This section provides instructions for running the simulation within a Docker container. Before proceeding, ensure that your system meets the system requirements. If you are using a different operating system, you may need to adjust the following steps accordingly or refer to the official documentation for each step.

1. Install Docker Engine

First, install Docker Engine by following the official installation instructions. You can use the following commands to install Docker on your system:

curl -fsSL https://get.docker.com | sh
sudo systemctl enable --now docker

sudo groupadd docker
sudo usermod -aG docker $USER
newgrp docker

2. Install NVIDIA Container Toolkit

Next, install the NVIDIA Container Toolkit, which is required to enable GPU support for Docker containers. Follow the official installation guide or use the following commands:

curl -fsSL https://nvidia.github.io/libnvidia-container/gpgkey | sudo gpg --dearmor -o /usr/share/keyrings/nvidia-container-toolkit-keyring.gpg && curl -s -L https://nvidia.github.io/libnvidia-container/stable/deb/nvidia-container-toolkit.list | sed 's#deb https://#deb [signed-by=/usr/share/keyrings/nvidia-container-toolkit-keyring.gpg] https://#g' | sudo tee /etc/apt/sources.list.d/nvidia-container-toolkit.list
sudo apt-get update
sudo apt-get install -y nvidia-container-toolkit
sudo nvidia-ctk runtime configure --runtime=docker
sudo systemctl restart docker

3. Gain Access to the Isaac Sim Docker Image

To run the simulation, you need access to the Isaac Sim Docker image, which requires registration and an API key from NVIDIA GPU Cloud (NGC).

3.1 Register and Log In to NVIDIA GPU Cloud (NGC)

Visit the NGC portal and register or log in to your account.

3.2 Generate Your NGC API Key

Follow the official guide to generate your personal NGC API key.

3.3 Log In to NGC via Docker

Once you have your API key, log in to NGC through Docker:

docker login nvcr.io

When prompted for a username, enter $oauthtoken (exactly as shown):

Username: $oauthtoken

When prompted for a password, use the API key you just generated:

Password: <NGC API Key>

4. Build the Docker Image

Now, you can build the Docker image for spaceros_procgen_envs by running the provided build.sh script. Note that the build process may take up to 15 minutes, depending on your network speed.
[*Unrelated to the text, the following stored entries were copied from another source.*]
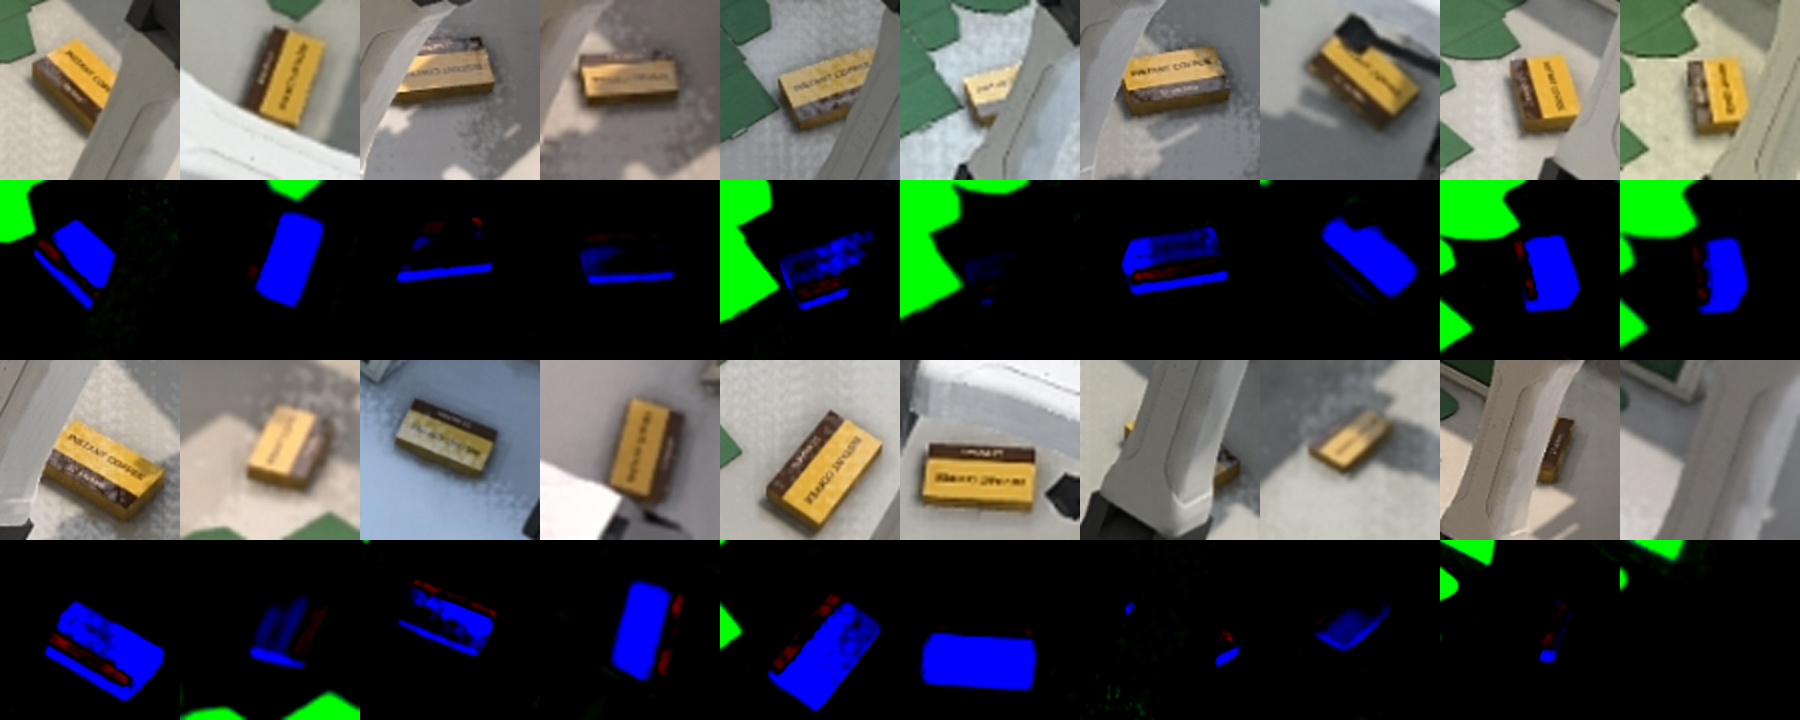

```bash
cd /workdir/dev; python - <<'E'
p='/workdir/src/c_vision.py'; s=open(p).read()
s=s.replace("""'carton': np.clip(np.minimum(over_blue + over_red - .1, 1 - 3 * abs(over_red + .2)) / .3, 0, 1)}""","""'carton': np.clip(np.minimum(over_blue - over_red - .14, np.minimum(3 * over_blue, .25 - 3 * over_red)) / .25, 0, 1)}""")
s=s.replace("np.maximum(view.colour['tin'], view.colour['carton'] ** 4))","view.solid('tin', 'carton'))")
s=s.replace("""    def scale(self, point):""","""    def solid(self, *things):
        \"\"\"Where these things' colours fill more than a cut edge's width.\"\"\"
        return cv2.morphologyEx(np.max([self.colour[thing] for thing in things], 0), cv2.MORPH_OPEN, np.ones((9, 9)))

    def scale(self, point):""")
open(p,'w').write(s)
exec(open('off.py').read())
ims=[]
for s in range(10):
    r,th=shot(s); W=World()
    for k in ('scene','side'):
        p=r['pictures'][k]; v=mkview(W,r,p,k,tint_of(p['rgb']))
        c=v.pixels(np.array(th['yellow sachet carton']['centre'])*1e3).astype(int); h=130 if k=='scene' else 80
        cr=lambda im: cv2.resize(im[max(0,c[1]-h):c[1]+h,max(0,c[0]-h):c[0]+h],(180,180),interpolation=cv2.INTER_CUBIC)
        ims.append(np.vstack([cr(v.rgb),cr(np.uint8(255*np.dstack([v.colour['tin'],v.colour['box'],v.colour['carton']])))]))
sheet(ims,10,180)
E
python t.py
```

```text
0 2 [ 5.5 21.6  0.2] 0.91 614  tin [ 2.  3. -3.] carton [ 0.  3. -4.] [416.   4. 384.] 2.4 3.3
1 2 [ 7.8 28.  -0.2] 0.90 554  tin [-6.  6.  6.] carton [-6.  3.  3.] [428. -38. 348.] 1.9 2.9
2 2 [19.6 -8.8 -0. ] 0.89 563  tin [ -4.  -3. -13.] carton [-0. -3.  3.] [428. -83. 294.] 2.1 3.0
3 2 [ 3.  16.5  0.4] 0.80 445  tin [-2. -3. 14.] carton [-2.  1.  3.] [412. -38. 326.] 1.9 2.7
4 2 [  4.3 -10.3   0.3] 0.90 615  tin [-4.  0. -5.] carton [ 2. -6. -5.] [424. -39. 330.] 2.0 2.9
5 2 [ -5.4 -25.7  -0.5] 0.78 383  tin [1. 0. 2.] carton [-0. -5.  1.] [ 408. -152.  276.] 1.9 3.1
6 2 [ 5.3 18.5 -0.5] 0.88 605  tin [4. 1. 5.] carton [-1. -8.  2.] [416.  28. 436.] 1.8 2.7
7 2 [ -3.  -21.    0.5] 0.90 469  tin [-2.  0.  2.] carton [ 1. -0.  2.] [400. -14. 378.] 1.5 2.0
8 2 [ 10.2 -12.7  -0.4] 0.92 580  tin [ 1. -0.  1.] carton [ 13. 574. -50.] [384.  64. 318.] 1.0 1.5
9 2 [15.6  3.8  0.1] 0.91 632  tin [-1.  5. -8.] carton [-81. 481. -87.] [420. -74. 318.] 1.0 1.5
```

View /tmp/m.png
spaceros_procgen_envs/build.sh

5. Verify the Image Build

To ensure that the image was built successfully, run the following command. You should see the openrobotics/spaceros_procgen_envs image listed among recently created Docker images.

docker images openrobotics/spaceros_procgen_envs

Basic Usage (Docker)

After successfully building the Docker image, you are ready to run the environments provided by this demo. The sections below will guide you through this process using a simple teleoperation demo.

It is strongly recommended that you always use the provided run.sh script when interacting with spaceros_procgen_envs. This script configures the environment automatically and mounts caching volumes. The source code of the demo is also mounted as a volume, which allows you to make code changes in either the host or the container while retaining them. You can optionally provide a command that will be executed immediately inside the container. If no command is specified, you will be dropped into an interactive shell by default. Throughout this documentation, if you omit the spaceros_procgen_envs/run.sh prefix, it assumes that you are already inside the Docker container.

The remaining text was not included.